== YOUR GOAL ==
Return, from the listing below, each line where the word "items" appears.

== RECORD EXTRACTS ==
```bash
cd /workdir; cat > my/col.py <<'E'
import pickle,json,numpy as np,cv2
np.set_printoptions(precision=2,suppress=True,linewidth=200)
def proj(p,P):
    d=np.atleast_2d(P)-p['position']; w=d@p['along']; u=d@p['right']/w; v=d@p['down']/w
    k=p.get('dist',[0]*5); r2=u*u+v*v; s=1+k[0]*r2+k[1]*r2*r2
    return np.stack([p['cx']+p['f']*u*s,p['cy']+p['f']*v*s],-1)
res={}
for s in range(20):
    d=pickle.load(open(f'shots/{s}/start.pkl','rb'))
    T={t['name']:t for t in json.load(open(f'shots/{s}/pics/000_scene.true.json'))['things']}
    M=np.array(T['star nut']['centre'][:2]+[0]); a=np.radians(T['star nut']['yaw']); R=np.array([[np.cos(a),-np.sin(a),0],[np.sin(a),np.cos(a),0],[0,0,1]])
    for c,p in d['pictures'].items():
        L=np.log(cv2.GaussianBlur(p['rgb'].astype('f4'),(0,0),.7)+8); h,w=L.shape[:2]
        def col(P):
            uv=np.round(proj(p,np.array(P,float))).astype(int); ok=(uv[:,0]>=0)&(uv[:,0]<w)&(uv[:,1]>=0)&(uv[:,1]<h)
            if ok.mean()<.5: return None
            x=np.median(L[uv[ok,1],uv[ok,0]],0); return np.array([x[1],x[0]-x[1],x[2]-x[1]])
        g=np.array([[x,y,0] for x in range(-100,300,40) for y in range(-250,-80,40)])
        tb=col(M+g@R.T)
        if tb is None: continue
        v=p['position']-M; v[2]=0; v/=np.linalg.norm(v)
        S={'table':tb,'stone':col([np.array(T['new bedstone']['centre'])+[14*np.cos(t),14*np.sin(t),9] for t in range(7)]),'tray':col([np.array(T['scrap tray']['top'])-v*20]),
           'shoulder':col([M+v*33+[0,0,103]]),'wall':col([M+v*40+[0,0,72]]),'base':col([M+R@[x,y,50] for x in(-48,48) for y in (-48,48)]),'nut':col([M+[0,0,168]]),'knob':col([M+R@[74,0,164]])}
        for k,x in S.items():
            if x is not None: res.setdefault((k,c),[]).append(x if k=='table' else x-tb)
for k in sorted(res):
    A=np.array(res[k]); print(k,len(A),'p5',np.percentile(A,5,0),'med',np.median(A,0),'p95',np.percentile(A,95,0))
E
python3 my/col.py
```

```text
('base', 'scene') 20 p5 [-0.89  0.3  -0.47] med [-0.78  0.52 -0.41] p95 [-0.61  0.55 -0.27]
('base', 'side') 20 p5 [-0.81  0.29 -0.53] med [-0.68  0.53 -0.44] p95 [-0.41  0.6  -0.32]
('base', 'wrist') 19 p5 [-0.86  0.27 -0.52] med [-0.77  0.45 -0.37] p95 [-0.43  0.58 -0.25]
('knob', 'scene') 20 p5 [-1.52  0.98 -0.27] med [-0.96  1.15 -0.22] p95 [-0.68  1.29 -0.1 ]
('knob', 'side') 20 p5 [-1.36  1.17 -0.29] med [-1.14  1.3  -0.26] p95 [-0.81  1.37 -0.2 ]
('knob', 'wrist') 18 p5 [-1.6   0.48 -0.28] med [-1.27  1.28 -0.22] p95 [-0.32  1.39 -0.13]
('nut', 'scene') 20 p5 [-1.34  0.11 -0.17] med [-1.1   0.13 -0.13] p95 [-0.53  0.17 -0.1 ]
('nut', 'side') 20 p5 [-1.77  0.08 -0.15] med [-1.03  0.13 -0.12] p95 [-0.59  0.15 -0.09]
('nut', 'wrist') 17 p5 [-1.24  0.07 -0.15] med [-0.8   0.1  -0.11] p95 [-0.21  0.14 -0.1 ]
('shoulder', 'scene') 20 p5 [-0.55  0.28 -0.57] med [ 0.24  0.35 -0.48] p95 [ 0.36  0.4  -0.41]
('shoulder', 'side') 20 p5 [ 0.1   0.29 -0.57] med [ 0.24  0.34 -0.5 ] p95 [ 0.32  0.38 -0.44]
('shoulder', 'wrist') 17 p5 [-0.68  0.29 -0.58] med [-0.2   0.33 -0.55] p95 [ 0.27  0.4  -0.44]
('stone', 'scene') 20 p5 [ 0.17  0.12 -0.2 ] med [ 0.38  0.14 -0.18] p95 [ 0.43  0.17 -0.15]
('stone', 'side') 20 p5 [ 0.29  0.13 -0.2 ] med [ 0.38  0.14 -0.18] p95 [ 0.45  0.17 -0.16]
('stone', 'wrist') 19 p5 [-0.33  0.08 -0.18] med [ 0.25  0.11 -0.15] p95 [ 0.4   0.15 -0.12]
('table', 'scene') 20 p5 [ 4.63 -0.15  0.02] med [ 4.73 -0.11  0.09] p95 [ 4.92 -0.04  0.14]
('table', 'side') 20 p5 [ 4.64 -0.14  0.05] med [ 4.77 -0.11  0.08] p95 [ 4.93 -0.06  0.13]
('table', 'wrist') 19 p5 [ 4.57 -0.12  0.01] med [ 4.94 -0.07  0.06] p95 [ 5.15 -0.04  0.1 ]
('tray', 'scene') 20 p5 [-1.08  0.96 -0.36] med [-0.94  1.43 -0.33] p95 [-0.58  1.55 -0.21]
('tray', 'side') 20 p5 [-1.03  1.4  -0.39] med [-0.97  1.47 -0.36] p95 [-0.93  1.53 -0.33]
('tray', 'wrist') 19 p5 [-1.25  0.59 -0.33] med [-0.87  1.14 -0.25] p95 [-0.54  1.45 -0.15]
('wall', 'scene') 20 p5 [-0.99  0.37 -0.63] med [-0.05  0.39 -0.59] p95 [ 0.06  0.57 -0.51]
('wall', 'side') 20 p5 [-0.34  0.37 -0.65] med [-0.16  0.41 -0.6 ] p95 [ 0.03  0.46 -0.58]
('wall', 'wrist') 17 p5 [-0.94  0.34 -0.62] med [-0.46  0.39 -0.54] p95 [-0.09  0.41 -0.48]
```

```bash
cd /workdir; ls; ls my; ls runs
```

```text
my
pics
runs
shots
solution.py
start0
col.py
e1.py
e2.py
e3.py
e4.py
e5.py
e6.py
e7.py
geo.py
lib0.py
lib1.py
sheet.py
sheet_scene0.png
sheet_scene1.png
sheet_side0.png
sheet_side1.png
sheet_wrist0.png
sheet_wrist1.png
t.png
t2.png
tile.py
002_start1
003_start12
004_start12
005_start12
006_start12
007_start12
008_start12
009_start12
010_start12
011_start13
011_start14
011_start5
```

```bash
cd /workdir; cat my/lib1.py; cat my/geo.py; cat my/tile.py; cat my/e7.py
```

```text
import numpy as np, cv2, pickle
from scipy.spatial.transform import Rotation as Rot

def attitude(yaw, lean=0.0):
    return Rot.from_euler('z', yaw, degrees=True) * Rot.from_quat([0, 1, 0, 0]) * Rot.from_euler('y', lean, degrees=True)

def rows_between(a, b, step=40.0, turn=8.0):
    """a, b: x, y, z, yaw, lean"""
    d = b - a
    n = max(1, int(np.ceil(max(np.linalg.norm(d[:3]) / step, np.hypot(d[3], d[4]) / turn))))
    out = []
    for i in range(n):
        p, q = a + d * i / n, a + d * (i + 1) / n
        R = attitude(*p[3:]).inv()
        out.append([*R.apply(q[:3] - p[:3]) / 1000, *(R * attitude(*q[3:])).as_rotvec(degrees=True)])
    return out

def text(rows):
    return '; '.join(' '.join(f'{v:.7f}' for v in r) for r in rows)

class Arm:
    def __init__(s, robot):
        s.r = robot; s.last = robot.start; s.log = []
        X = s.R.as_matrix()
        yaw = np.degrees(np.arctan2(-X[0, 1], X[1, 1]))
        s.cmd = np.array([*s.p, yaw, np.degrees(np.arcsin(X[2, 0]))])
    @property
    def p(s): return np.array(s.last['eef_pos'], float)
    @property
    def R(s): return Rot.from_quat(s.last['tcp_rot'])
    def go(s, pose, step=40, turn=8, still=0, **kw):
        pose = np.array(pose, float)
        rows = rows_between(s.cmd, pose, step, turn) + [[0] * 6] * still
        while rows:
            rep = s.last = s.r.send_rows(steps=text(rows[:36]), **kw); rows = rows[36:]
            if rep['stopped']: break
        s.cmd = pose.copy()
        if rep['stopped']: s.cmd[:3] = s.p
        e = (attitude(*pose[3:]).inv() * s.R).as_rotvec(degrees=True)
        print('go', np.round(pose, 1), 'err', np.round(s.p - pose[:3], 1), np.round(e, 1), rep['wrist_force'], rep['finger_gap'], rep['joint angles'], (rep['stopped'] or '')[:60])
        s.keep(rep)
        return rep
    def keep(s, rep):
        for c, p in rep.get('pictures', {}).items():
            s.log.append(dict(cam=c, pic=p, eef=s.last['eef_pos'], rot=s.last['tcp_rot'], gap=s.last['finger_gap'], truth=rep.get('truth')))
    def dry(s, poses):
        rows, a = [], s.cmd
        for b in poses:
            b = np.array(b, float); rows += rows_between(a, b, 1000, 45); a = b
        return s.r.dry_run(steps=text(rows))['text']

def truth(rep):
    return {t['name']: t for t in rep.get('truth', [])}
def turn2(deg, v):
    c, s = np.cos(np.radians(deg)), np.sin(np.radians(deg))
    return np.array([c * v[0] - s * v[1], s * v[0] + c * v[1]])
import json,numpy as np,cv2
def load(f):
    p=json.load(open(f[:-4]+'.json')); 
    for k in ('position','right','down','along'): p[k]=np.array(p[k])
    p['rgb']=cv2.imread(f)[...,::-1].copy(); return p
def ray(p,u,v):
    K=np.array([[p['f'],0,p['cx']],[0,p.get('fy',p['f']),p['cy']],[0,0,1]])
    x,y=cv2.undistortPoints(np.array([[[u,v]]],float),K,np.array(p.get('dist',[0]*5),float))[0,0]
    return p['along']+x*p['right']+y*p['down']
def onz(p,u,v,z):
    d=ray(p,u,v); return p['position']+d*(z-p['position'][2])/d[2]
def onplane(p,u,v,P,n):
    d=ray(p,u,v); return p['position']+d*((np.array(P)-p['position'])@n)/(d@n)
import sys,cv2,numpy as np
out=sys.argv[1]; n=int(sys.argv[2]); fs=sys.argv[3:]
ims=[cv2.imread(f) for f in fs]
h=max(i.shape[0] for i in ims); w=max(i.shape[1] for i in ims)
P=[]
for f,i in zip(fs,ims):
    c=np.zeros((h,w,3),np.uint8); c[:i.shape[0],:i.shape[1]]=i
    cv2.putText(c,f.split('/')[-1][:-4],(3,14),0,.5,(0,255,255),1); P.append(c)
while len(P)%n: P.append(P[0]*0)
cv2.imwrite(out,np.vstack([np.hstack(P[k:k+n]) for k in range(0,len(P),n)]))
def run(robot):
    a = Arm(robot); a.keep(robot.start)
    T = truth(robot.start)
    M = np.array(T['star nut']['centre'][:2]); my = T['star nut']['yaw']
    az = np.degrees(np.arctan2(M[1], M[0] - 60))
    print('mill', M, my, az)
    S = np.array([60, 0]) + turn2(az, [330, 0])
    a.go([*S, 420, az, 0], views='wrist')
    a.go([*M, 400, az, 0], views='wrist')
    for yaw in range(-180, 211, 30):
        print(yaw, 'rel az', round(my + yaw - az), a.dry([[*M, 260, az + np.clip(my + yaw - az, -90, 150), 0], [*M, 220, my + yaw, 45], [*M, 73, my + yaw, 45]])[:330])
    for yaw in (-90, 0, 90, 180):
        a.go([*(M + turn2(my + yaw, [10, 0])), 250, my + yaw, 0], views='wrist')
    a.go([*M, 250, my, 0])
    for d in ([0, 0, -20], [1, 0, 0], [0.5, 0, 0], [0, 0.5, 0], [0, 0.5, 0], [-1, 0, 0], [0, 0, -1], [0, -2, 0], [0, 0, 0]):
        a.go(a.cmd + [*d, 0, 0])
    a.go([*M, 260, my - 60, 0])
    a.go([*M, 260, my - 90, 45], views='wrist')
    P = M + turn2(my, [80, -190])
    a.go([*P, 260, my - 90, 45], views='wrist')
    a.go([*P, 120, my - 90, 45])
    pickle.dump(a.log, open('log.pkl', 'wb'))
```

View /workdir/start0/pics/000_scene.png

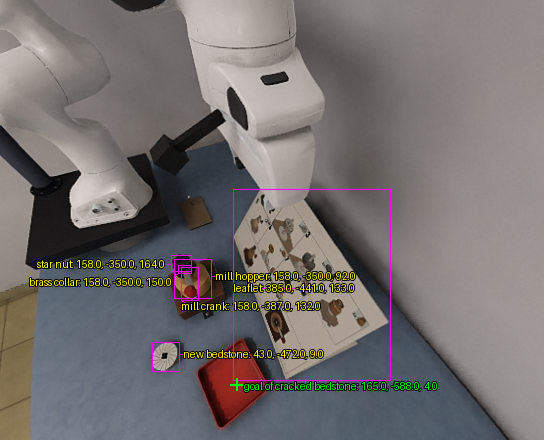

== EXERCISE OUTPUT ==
    for c,p in d['pictures'].items():
        for k,x in S.items():
        for c, p in rep.get('pictures', {}).items():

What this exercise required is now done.